Biblical Archaeology Review 18:2, March/April 1992

Locating the Original Temple Mount

By Leen Ritmeyer

Somewhere on Jerusalem’s majestic Temple Mount—the largest man-made platform in the ancient world, the size of 24 football fields, nearly 145 acres—Herod the Great (37–4 B.C.) built a new Temple to the Israelite God Yahweh,a doubtless on the very spot where the exiles returning from Babylonia more than 500 years earlier had rebuilt the original Temple, first erected in the tenth century B.C. by King Solomon. But where was that spot?

Efforts to locate it have sought clues from archaeological evidence on the Mount itself and from two famous descriptions of Herod’s Temple—one by the first-century A.D. Jewish historian Josephus and the other in a tractate of the Mishnahb called Middot.

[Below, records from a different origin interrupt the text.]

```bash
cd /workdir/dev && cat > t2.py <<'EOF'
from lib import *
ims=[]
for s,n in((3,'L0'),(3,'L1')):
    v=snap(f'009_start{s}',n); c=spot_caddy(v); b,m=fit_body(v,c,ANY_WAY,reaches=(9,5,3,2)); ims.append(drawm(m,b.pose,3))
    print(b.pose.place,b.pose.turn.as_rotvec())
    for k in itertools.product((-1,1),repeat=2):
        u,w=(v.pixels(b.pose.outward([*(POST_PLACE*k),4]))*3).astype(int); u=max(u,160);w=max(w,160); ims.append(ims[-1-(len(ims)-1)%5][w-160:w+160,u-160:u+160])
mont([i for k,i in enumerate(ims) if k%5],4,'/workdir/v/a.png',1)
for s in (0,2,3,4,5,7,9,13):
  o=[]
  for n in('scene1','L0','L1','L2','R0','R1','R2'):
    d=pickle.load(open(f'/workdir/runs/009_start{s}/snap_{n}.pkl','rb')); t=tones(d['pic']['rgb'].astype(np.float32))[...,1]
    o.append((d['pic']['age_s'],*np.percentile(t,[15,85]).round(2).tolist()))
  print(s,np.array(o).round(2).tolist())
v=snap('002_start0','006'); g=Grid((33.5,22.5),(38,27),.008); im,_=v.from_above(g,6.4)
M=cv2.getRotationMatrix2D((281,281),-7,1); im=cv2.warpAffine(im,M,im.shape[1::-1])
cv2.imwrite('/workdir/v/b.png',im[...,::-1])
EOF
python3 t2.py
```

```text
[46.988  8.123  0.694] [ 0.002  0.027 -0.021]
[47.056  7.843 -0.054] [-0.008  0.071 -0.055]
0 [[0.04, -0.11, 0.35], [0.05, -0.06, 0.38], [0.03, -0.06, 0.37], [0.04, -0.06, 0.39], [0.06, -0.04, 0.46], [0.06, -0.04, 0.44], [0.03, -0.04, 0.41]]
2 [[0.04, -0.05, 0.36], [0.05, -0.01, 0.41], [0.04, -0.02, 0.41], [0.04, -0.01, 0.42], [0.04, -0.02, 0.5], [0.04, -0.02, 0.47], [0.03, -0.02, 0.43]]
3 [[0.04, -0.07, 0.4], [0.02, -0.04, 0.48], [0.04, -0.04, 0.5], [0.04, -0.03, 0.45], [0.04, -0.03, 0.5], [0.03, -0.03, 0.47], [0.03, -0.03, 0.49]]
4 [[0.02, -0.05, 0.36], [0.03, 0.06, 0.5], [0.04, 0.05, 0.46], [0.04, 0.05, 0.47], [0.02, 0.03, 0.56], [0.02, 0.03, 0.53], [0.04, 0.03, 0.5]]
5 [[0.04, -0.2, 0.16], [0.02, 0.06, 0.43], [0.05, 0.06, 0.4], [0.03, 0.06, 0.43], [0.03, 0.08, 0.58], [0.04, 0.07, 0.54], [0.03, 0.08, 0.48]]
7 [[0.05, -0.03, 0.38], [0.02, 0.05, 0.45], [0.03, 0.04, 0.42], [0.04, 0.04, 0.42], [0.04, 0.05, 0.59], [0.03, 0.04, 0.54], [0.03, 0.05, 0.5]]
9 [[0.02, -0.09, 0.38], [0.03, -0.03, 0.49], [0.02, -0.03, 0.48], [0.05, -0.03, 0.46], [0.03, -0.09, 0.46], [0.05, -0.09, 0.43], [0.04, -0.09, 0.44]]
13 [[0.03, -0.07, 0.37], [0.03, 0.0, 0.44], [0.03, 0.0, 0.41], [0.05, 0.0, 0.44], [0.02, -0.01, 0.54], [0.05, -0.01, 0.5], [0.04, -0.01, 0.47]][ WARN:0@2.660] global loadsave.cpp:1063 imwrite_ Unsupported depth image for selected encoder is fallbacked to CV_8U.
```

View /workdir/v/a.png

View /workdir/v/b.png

All these efforts to locate the site of the Temple have foundered, however, on the seemingly contradictory descriptions of Josephus and Middot and on the paucity of archaeological clues.

But all have focused on elements of the Temple, rather than on the Temple Mount. I would like to try a different approach. I would like to reverse the process—first to locate the Temple Mount in various periods and only then—and at present, only tentatively—to place the Temple on the Temple Mount during each period.